The drawer manages its own open/close animation and backdrop. Call the show() and hide() methods programmatically, or toggle the open prop, to control visibility. Do not remove the element from the DOM to hide it — use hide() instead.

When to use

Use drawer when
  • You need to surface supplementary content — navigation menus, settings, notifications, or contextual actions — without navigating away from the current page
  • Users need a convenient way to access additional information or functionality while maintaining a clean and organised layout
  • The content is too complex or lengthy for a tooltip, popover, or dropdown

Do not use drawer when
  • Its presence would add unnecessary complexity or confusion — for simple applications where all necessary information can be displayed directly on the main screen
  • It would obscure essential content or functionality
  • There are better alternatives available for presenting supplementary information or navigation options, such as a dedicated page or bq-dialog

Patterns

With footer

Use a footer to keep secondary actions — such as confirm, cancel, or links — anchored at the bottom of the panel. This separates actions from the main content and keeps them visible while users scroll.

Without footer

Use a drawer without a footer when the panel only displays content or primary actions inline. This keeps the layout focused and avoids reserving space for actions you don’t need.

Anatomy

BEEQ Drawer component anatomy
The drawer panel contains a header with an optional icon and headline, a scrollable content area (container/slot), an optional footer divider, and optional footer actions.
PartElementDescription
1HeadlineThe title text displayed in the drawer header
2Icon (optional)An optional icon displayed alongside the headline in the header
3Close icon buttonThe icon button that dismisses the drawer
4Container / SlotThe main content area that holds the default slot; supports rich media, forms, icons, buttons, and more
5DividerThe horizontal rule between the body and footer (shown when a footer is present)
6Actions (optional)Footer action buttons; typically one primary button and one secondary button

Design guidelines

Position

Always position the drawer close to the relevant content to avoid confusing users and ensure intuitive navigation.
1

end (default)

The panel slides in from the end (right in LTR layouts). Use this for filter panels, detail views, and secondary settings — placing them on the right keeps them adjacent to the content being acted on.
2

start

The panel slides in from the start (left in LTR layouts). Use this for primary navigation menus that users expect on the left side.

Container

The drawer container area can hold rich media, images, forms, icons, buttons, and more.
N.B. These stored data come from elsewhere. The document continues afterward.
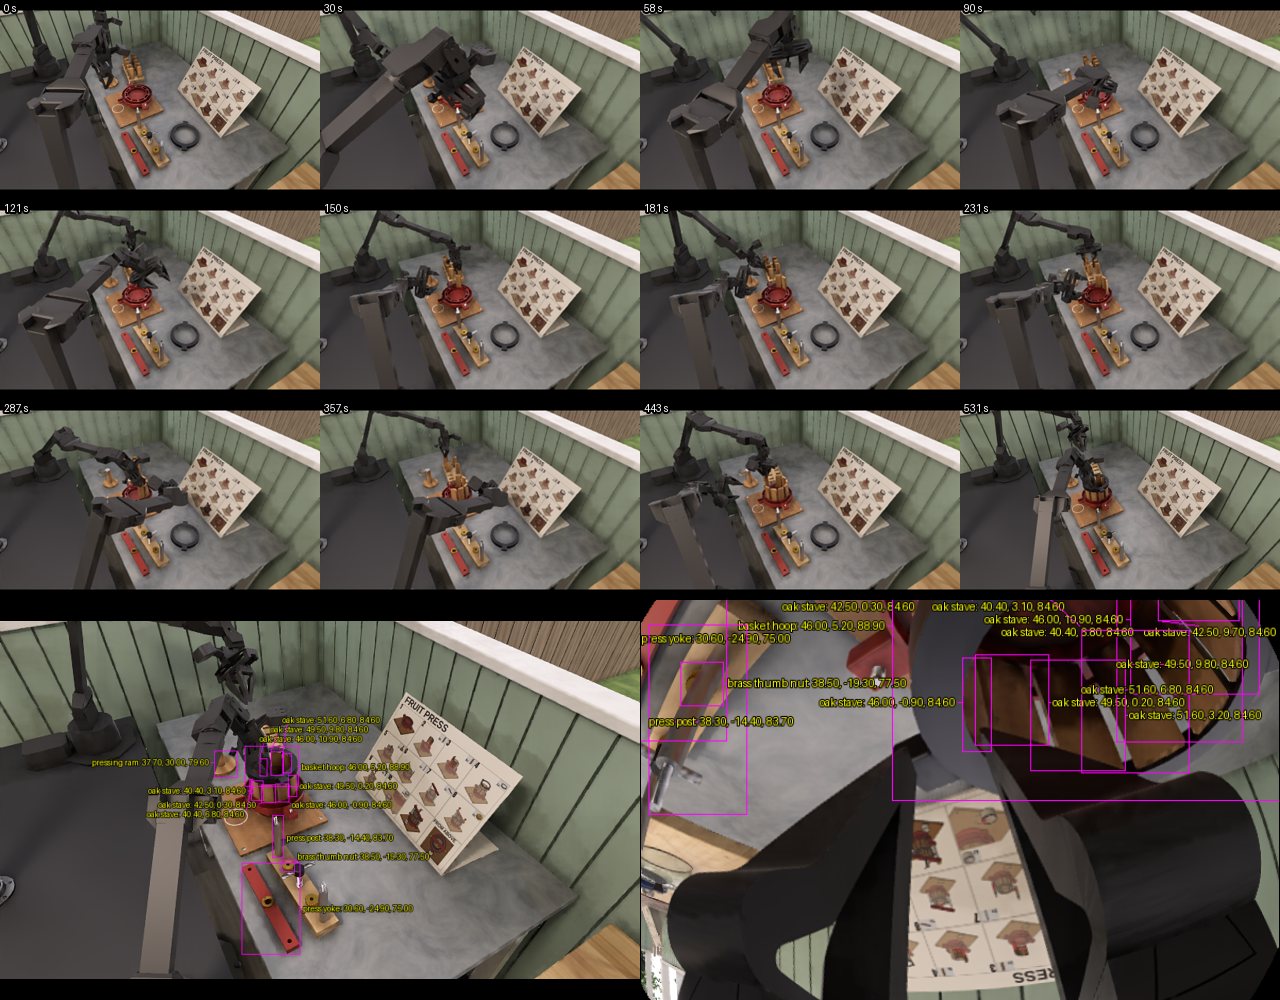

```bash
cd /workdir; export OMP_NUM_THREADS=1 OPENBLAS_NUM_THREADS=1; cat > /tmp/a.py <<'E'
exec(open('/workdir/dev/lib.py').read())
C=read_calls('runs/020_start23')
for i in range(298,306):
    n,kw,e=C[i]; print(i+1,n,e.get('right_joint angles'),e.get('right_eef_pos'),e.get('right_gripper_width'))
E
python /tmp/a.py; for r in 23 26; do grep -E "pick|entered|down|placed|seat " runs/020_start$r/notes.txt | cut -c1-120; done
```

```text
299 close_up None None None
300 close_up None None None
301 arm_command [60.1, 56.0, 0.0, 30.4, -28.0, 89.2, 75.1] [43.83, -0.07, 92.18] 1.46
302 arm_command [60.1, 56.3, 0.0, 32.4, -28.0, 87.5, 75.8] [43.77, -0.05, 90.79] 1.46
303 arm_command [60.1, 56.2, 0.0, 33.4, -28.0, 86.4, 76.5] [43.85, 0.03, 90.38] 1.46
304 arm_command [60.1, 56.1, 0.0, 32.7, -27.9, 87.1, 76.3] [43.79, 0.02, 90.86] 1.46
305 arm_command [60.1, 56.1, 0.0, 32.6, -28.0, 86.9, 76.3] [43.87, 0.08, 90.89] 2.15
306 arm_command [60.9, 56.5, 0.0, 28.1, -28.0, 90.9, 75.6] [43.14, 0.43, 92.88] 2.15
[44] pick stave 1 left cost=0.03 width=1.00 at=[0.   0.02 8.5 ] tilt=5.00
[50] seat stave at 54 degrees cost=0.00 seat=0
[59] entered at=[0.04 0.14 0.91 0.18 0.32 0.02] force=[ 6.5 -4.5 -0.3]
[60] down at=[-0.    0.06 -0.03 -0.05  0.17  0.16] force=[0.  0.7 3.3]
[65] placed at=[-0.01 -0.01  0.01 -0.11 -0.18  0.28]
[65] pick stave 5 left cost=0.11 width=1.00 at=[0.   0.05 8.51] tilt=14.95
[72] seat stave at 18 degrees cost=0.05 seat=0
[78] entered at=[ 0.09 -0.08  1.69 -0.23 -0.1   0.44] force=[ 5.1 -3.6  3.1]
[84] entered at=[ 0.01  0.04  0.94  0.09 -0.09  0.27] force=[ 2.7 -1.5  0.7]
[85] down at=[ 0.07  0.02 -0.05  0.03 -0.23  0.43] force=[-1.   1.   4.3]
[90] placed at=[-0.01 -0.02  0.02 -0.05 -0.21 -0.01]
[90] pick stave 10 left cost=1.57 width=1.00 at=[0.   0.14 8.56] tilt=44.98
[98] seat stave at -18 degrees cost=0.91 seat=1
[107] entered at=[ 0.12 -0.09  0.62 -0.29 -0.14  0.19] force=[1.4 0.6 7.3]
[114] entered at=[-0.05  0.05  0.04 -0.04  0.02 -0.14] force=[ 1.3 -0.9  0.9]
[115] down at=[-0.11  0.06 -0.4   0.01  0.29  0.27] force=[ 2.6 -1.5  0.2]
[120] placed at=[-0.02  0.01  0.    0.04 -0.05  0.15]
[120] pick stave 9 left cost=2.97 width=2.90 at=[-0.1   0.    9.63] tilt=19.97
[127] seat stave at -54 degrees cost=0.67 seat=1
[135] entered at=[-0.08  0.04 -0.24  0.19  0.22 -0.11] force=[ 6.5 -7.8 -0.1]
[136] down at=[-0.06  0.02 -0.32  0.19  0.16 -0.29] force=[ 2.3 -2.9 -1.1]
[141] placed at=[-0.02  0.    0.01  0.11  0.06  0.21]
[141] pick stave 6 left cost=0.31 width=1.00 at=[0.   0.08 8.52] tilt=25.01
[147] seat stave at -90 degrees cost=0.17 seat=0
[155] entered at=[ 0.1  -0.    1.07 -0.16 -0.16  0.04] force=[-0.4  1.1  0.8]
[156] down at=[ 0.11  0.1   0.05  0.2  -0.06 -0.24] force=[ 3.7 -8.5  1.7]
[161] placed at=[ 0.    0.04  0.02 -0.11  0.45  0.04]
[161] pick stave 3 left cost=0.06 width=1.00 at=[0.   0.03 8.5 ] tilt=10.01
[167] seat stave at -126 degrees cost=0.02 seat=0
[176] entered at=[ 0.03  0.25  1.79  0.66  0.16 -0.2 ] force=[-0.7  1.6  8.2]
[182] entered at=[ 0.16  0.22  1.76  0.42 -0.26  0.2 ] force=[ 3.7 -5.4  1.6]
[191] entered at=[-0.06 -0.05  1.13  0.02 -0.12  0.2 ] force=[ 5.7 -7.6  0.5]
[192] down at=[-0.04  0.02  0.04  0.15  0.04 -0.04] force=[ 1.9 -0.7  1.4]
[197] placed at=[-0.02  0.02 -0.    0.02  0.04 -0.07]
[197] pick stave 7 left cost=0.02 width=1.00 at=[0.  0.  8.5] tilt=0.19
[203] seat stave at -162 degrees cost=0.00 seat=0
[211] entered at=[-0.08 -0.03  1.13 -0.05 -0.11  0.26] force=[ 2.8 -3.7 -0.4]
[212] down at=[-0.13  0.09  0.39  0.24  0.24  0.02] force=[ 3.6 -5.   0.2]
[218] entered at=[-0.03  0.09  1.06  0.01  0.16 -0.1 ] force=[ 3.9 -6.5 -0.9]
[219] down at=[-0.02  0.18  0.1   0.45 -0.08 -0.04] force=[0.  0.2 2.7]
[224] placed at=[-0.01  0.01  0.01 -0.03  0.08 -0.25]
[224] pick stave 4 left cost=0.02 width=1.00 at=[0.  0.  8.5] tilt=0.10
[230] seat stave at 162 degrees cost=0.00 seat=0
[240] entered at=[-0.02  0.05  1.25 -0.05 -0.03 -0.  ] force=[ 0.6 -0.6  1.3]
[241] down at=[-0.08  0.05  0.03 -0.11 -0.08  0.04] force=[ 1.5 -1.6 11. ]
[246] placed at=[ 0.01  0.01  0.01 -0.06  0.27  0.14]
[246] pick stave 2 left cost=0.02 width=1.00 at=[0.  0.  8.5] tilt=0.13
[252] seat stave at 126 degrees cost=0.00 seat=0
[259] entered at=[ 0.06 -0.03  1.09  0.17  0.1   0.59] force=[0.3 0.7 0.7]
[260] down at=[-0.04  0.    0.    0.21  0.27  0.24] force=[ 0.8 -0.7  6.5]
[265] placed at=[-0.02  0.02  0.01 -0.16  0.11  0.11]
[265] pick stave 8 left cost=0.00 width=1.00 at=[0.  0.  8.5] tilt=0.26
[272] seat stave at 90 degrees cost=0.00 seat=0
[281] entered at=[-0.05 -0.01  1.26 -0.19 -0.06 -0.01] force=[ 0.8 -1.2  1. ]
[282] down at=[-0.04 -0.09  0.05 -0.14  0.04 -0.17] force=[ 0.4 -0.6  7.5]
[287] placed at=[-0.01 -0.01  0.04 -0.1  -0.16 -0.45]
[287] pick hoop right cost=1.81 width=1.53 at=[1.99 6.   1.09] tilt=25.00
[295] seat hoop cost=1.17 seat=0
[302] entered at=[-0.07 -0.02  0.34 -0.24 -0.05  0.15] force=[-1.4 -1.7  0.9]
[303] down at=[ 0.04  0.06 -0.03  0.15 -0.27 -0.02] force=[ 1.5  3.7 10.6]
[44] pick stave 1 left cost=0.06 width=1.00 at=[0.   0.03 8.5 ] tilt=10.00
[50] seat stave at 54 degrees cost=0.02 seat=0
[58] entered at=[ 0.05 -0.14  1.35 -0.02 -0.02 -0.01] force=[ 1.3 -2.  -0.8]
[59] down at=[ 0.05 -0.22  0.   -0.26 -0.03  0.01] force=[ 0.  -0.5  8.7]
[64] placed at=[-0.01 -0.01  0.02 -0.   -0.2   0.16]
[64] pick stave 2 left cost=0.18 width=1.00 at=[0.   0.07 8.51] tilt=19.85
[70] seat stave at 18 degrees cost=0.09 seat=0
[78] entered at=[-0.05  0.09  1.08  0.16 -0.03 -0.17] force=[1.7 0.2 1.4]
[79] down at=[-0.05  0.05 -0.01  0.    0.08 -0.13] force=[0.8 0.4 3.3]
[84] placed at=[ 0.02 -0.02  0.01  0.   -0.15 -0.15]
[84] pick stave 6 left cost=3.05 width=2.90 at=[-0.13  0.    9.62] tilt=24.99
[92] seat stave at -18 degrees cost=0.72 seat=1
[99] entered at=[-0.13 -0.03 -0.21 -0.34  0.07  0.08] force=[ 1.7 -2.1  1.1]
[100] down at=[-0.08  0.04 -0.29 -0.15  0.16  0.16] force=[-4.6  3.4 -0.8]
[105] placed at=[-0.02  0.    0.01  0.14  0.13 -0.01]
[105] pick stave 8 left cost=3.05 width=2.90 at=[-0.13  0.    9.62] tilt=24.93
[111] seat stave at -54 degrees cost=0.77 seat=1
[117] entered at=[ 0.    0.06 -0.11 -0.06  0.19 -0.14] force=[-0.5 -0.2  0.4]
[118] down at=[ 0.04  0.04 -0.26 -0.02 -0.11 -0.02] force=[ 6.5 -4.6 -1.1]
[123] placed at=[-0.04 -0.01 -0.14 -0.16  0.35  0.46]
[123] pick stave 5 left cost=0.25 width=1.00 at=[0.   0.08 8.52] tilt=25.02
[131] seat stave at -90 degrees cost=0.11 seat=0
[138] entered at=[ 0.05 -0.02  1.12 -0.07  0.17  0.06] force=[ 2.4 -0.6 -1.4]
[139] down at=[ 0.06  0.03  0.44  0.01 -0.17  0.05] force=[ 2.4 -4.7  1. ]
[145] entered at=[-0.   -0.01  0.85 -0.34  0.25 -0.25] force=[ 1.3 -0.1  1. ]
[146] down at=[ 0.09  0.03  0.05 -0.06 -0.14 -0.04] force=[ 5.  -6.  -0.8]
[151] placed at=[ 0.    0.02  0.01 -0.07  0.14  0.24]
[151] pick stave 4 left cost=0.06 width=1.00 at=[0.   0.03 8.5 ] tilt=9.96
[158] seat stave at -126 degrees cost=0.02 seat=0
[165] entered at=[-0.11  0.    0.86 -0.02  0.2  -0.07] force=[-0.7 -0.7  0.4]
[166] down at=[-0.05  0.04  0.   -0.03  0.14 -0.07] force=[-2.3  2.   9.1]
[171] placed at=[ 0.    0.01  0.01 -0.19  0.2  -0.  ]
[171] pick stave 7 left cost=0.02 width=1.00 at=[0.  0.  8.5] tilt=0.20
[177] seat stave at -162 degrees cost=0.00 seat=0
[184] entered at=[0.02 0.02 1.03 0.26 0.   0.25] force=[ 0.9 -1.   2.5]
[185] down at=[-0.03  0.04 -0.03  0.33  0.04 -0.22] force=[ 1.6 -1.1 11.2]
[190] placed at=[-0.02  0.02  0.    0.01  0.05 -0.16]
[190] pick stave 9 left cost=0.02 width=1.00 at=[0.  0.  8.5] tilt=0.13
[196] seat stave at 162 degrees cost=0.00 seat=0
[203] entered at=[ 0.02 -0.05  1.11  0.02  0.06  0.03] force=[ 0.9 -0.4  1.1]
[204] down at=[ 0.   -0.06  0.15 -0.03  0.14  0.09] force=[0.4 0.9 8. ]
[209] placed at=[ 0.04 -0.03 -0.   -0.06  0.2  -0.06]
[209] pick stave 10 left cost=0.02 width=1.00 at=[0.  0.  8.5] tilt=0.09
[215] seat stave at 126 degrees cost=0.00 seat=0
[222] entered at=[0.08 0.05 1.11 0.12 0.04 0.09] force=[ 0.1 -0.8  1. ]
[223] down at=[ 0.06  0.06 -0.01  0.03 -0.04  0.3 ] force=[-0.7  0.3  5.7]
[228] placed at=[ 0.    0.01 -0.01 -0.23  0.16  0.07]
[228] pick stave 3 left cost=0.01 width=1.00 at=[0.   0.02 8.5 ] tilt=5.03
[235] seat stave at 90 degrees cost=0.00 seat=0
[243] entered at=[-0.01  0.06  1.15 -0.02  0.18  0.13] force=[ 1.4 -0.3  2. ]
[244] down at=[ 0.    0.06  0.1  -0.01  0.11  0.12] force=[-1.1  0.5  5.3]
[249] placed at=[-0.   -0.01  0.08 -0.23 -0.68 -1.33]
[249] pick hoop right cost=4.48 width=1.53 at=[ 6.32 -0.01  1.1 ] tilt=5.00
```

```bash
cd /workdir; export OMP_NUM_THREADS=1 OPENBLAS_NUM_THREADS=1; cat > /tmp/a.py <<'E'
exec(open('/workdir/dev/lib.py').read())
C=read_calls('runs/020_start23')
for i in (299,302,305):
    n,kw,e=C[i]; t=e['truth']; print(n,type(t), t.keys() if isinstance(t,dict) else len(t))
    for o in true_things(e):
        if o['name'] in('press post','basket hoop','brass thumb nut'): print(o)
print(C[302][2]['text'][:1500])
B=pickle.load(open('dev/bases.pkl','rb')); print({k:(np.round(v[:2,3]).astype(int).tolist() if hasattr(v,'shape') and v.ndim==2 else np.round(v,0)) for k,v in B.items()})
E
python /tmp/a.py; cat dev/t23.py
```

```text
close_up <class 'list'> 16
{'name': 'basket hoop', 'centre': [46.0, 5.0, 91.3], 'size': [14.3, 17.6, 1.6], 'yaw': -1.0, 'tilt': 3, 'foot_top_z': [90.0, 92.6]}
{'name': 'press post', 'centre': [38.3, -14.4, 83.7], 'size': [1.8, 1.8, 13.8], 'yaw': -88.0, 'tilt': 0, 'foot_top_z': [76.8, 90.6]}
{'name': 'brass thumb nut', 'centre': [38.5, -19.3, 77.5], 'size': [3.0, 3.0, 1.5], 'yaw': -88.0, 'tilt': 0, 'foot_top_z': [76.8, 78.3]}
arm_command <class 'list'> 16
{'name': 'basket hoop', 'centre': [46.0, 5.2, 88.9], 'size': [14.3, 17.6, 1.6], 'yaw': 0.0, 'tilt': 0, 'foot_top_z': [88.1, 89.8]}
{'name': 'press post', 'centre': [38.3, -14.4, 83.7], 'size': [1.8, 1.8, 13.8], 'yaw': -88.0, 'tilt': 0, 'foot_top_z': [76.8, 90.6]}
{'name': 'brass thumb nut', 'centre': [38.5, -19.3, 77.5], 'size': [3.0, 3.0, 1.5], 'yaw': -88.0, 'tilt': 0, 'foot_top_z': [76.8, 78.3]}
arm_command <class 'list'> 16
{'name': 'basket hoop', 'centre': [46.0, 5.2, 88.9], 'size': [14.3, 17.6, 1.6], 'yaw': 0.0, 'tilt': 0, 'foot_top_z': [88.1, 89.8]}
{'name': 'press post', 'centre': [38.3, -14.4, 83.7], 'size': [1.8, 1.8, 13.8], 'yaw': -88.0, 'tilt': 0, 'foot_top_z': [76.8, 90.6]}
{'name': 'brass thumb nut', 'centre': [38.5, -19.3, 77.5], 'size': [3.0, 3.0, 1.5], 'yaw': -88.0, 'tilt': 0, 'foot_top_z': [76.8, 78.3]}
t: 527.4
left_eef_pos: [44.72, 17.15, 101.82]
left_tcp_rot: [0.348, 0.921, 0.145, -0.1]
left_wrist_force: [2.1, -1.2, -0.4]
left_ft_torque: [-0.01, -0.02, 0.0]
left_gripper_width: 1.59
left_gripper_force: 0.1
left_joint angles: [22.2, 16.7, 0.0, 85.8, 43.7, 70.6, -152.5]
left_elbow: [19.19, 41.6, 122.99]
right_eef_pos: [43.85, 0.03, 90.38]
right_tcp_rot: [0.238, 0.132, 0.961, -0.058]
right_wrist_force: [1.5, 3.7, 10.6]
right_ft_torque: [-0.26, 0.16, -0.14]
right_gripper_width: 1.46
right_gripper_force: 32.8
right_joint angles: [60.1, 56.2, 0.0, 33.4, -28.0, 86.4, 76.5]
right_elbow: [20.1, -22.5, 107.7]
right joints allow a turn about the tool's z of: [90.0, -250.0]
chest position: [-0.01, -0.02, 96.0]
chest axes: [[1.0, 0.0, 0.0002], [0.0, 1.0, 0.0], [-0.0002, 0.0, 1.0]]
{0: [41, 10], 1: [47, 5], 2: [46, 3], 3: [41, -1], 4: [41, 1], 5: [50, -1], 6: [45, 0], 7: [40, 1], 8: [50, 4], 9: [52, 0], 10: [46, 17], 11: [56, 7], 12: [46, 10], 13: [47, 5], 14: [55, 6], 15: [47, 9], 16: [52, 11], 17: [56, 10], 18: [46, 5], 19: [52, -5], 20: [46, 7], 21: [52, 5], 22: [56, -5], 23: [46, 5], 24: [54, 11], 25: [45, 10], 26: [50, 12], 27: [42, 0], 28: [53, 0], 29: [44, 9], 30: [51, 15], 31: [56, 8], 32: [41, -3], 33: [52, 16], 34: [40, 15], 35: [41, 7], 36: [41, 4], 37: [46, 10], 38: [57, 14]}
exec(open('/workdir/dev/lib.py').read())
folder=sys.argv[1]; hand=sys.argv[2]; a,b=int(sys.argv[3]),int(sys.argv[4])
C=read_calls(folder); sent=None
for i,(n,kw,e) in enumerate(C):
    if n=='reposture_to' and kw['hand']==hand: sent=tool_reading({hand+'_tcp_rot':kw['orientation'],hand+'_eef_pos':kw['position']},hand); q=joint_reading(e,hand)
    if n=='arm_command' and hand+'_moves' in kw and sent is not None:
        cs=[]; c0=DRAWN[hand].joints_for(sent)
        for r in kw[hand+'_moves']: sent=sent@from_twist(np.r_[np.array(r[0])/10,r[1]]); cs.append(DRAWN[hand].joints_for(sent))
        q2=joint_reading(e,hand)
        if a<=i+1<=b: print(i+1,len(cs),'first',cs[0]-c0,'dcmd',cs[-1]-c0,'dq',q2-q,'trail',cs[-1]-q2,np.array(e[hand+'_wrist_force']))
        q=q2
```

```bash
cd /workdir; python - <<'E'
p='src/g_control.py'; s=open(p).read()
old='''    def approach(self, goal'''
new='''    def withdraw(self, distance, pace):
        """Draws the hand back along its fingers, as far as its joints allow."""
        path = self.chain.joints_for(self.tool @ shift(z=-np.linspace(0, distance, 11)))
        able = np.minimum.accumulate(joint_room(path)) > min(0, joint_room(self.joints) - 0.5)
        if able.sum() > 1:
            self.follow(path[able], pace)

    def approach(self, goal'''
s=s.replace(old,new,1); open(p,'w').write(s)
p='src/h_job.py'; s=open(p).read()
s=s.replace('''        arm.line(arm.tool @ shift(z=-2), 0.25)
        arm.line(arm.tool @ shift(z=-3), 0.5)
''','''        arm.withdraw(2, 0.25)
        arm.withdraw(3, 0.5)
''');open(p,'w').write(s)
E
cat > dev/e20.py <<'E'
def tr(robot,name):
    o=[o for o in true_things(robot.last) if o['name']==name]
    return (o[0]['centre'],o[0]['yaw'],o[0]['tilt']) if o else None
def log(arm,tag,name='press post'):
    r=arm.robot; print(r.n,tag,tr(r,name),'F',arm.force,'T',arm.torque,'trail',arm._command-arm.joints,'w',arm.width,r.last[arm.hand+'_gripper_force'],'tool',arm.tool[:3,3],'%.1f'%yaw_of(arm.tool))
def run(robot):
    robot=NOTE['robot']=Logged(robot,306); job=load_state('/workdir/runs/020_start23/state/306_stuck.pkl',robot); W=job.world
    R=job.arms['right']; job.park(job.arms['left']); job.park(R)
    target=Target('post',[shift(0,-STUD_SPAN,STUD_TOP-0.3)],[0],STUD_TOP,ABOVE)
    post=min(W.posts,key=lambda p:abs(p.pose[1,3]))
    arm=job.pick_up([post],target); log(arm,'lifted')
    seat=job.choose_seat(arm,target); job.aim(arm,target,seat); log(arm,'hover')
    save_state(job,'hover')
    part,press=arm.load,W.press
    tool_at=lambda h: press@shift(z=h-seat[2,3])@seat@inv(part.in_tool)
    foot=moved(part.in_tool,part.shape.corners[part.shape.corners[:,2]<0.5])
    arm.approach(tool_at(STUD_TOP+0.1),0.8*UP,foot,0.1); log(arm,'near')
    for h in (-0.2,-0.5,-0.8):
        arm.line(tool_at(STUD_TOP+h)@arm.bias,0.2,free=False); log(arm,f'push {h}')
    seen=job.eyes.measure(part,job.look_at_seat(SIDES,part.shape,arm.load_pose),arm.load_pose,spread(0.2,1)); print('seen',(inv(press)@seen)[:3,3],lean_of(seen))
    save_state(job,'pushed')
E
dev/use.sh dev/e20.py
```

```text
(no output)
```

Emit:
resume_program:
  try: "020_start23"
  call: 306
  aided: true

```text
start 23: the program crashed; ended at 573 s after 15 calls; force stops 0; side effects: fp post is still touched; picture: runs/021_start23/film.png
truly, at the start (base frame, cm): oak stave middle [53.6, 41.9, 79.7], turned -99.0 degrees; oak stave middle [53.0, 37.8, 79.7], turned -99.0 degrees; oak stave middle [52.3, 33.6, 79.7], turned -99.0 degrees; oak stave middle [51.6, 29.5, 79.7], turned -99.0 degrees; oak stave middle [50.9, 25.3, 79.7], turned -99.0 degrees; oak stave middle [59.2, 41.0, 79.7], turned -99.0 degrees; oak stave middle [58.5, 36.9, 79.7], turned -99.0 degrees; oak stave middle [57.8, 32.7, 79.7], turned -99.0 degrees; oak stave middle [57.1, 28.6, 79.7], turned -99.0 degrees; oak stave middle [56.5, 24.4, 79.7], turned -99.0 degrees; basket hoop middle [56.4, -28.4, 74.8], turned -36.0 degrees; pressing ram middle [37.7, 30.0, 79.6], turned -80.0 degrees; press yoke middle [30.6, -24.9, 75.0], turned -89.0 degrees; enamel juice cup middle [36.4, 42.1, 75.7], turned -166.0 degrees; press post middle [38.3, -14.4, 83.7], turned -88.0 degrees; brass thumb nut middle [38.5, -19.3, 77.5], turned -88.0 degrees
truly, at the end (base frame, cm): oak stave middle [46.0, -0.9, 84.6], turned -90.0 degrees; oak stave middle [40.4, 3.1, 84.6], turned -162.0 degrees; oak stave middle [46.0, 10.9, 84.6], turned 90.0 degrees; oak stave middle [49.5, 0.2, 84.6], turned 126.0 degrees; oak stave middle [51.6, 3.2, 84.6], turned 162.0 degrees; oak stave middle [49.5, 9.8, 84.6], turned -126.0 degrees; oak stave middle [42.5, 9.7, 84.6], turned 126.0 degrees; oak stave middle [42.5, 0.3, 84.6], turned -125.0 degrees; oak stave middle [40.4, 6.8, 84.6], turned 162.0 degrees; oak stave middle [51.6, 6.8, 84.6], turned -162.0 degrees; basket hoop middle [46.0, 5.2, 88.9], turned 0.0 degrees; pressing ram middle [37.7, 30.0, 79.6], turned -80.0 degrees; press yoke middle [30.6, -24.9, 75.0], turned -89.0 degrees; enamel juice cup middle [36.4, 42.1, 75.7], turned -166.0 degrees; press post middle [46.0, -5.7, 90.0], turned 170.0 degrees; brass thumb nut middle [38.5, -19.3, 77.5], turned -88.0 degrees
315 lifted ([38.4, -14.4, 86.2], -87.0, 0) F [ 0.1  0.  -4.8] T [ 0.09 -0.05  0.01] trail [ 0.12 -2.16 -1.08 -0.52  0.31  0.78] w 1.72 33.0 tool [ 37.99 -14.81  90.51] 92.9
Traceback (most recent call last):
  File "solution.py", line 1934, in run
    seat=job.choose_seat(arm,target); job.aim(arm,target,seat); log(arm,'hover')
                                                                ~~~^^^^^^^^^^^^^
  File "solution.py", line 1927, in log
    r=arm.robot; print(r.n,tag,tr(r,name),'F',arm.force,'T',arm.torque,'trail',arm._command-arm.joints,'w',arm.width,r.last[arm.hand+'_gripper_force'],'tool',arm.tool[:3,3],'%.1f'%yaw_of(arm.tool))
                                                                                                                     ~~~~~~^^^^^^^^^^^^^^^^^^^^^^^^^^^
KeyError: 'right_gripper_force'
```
Its internal layout can be adjusted for the use case — use flexbox or grid inside the default slot to control how content is arranged.

Backdrop

The backdrop dims the page content behind the drawer, reinforcing that the drawer is in focus.
Enable the backdrop (enable-backdrop) when the drawer contains a form or detail view that should feel visually separate from the page. For lightweight navigation drawers that share the screen with the page, omit the backdrop to keep the experience lighter.

Width

The default drawer width is 320px, controlled by --bq-drawer--width. Increase it for content-heavy panels such as filter forms or data tables, but keep it narrow enough that the underlying page remains recognisably visible. Add a footer to house actions that apply to all content in the panel (e.g. save a form or close the panel). Buttons are left-aligned, and only one primary button should be used at a time. The footer slot is only rendered when it contains content.

Keep it simple and clear

While drawers can efficiently store additional information not included on the parent page, it is essential to avoid overwhelming users with excessive content. Proper organisation and grouping of information within the drawer are crucial to ensure clarity and usability.

Usage

When using the Drawer component, make sure to place it higher in the DOM hierarchy — for example, as a direct child of <body> and not inside a container element. This ensures the drawer’s fixed positioning and z-index work correctly across all layouts.

Default

The default state of the drawer component displays a standard drawer with a header, content area, and footer. It typically slides in from the end (right) edge of the screen. Use this for general purposes when you need a drawer to provide additional content or options without disrupting the main view. The no-footer variant removes the footer section, providing a cleaner interface without additional controls at the bottom. Use this when the drawer’s primary purpose is to display content or options that do not require secondary actions.

Start position

The position prop allows you to specify the edge from which the drawer appears. Use position="start" to open from the left edge — ideal for primary navigation menus.

Options

With backdrop

The backdrop variant adds a semi-transparent overlay behind the drawer, helping to focus user attention on the drawer content while dimming the background. Enable this variant when you want to visually separate the drawer from the rest of the interface and provide a modal-like experience. Replace the default footer divider by slotting a custom element into slot="footer-divider". The example below uses bq-divider with a custom stroke.

Close behavior

By default, clicking outside the panel or pressing Esc closes the drawer. Set close-on-click-outside or close-on-esc to prevent those interactions when the user must explicitly confirm before dismissing.

Best practices

DoPlace drawers along the screen’s edge — typically the right side — to prevent interference with navigational components on the left edge.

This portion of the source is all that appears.